South Africa’s economic rebound was expected to continue, albeit at a slower rate – SBG Research has forecast 2022’s real GDP growth to be 2 percent. Inflation was expected to moderate, supporting a gradual rate hiking cycle.

Standard Bank of South Africa’s local bank operations grew headline earnings 172 percent in the 12 months to December 31, following higher trading and other revenues, more than halving credit charges and cost containment.

Group earnings rebounded to R25 billion after client activity recovered after the pandemic, with an improvement in client balance sheets and growth of the bank’s franchise, Tshabalala said.

Group headline earnings rebounded 57 percent. Revenue grew 5 percent and pre-provision operating profit was up 5 percent, both with double-digit growth in the second half of the year.

A 511 cents a share final dividend was declared.

The group’s three client segments delivered franchise growth and expanded their market positions, said Tshabalala.

Their banking solutions operations made a strong recovery, with headline earnings up 62 percent.

Growth in the investment and insurance solutions segment was supported by assets under management and policy base growth.

“We made good progress in building new revenue streams and scaling digital payments, platforms and partnerships,” he said.

Standard Bank Activities’ – group excluding ICBCS and Liberty – grew revenue 5 percent year-on-year and by 12 percent in the second six months of the year.

Pressure on net interest income from negative endowment faded, activity related fees continued to recover, and trading revenue remained robust.

Revenue growth exceeded cost growth. Credit impairment charges declined by 52 percent, but remained above pre-pandemic levels.

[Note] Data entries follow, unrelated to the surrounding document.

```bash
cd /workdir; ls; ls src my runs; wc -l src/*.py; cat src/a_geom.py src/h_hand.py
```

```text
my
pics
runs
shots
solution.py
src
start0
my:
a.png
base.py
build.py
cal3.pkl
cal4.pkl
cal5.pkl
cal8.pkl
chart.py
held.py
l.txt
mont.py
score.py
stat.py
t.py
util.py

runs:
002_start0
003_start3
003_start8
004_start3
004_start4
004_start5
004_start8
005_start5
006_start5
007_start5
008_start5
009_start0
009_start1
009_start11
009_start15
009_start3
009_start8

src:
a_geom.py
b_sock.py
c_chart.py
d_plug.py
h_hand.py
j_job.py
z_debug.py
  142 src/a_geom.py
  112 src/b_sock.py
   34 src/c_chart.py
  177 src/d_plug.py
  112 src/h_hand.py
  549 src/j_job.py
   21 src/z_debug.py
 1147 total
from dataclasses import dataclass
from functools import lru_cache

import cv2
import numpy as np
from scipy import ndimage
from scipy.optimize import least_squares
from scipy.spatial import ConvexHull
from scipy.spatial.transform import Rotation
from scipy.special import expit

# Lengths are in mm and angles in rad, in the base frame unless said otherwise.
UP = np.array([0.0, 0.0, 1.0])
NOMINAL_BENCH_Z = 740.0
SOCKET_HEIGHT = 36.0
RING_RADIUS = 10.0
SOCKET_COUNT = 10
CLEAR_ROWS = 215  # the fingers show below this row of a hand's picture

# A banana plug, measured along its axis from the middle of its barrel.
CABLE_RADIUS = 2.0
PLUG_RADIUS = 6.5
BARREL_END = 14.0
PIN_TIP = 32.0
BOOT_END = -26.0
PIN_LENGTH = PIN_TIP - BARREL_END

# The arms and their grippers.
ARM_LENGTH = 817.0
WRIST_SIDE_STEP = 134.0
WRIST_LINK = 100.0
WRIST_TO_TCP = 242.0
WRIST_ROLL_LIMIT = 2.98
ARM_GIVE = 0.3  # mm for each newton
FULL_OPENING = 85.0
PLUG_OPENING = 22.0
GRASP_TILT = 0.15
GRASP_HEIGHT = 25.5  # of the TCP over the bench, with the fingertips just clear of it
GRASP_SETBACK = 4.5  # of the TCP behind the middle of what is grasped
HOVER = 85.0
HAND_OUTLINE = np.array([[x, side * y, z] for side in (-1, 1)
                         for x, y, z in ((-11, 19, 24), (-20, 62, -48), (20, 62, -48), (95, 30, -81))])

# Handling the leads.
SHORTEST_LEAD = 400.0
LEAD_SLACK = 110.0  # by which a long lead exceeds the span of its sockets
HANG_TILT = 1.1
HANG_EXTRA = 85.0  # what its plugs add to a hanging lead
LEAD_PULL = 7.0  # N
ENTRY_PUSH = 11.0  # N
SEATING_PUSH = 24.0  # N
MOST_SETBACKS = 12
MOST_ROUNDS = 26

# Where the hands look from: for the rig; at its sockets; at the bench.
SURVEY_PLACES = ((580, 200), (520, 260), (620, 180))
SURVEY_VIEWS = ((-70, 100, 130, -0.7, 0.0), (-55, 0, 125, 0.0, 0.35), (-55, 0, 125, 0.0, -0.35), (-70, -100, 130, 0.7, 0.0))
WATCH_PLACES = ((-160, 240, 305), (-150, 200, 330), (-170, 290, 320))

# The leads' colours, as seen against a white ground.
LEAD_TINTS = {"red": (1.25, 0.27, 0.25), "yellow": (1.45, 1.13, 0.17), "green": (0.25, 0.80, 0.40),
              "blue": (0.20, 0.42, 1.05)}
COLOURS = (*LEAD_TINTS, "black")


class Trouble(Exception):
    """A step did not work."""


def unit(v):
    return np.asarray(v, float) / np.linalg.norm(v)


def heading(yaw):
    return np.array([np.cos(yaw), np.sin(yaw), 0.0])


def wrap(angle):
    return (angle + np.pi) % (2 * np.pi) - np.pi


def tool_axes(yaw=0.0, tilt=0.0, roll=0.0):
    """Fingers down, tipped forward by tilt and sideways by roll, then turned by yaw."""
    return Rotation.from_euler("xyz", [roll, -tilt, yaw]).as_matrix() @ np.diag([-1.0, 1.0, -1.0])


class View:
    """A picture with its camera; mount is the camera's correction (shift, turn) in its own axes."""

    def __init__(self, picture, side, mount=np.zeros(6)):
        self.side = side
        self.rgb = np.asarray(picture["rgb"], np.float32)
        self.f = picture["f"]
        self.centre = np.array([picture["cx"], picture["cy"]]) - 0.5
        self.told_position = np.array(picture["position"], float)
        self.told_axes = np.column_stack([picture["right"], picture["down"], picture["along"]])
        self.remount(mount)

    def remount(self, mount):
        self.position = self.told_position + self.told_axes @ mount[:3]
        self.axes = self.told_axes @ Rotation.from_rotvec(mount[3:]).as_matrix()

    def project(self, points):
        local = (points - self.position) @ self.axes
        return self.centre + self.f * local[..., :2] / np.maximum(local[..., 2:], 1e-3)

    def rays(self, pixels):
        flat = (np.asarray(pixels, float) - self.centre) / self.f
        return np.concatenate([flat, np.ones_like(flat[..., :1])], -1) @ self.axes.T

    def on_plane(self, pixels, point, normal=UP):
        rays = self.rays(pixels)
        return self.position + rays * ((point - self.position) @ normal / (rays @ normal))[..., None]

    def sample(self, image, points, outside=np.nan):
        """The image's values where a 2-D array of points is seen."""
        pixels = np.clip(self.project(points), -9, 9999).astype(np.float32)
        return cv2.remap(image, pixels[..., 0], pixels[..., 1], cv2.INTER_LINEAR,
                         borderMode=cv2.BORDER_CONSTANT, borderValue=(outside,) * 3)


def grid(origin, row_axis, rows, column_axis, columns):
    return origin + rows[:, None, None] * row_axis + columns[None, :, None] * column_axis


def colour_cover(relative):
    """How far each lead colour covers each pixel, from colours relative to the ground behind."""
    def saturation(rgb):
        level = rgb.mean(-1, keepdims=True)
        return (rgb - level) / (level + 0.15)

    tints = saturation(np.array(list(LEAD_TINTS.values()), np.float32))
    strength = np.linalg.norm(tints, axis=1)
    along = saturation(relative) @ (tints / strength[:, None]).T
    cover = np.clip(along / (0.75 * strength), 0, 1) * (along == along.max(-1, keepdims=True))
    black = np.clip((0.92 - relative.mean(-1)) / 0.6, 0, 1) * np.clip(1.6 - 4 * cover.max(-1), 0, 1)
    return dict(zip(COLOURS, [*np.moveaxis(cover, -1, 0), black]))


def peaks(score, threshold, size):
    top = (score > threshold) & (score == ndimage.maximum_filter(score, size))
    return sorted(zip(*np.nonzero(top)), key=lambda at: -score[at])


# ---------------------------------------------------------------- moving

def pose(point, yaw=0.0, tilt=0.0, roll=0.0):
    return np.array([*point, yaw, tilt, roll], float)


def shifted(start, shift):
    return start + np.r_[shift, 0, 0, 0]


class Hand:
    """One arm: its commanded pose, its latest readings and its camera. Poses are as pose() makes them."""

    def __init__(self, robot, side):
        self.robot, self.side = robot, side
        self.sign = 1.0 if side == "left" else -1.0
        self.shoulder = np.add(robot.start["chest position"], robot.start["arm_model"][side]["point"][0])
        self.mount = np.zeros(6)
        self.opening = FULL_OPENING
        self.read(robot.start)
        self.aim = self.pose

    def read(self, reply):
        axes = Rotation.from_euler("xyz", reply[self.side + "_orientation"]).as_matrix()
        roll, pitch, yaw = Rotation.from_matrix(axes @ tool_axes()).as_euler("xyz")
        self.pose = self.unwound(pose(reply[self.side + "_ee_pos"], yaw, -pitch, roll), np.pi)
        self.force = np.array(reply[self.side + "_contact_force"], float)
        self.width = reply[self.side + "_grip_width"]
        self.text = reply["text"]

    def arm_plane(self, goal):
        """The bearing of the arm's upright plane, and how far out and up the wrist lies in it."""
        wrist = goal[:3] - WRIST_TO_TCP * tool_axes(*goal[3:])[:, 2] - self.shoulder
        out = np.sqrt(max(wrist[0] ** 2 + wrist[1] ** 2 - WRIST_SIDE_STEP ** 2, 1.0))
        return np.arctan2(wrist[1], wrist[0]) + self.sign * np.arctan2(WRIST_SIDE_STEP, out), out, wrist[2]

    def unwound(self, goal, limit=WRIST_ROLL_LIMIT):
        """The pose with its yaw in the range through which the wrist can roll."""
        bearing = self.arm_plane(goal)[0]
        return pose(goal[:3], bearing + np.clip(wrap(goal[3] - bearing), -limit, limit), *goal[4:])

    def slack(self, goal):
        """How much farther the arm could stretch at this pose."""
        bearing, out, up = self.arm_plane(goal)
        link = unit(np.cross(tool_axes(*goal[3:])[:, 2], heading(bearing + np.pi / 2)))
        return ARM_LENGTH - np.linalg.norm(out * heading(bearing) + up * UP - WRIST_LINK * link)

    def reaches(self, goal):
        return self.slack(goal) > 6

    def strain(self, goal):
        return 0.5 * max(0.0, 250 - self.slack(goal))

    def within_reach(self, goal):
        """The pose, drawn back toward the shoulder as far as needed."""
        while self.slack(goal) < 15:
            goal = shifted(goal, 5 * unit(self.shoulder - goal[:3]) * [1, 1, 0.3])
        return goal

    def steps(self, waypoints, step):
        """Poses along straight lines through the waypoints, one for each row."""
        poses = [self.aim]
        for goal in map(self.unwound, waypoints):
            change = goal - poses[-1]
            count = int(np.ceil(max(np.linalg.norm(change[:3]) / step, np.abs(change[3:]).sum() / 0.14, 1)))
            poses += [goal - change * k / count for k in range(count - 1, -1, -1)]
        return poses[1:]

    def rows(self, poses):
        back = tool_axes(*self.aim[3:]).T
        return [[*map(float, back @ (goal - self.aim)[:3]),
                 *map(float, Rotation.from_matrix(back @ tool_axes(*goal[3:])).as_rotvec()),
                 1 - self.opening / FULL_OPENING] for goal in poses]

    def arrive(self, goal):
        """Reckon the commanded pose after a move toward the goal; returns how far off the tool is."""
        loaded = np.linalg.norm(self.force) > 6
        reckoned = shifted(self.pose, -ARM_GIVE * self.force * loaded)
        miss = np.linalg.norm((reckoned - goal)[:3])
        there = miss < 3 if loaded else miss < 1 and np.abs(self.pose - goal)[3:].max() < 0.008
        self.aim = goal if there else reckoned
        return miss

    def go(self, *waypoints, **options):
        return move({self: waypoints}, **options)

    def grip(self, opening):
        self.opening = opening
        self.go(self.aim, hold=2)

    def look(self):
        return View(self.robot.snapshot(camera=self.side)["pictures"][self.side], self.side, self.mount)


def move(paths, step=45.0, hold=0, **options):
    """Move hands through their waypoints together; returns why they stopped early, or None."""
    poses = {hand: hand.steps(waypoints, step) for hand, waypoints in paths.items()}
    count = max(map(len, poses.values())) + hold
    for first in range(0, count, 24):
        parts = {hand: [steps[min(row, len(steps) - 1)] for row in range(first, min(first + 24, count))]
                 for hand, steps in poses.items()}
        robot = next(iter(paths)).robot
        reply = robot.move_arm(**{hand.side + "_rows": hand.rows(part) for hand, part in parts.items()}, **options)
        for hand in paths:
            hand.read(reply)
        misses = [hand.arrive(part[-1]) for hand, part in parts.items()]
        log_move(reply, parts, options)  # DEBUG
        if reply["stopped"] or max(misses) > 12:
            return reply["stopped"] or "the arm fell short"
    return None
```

Standard Bank Activities’ headline earnings grew 59 percent to R24.9bn.

Their Africa Regions franchise reported strong top line growth in local currency terms.

Africa Regions headline earnings declined by 2 percent (grew by 6 percent in constant currency). Africa Regions’ contribution to group headline earnings was 36 percent.

The top six contributors to Africa Regions’ headline earnings was Angola, Ghana, Kenya, Mozambique, Nigeria and Uganda.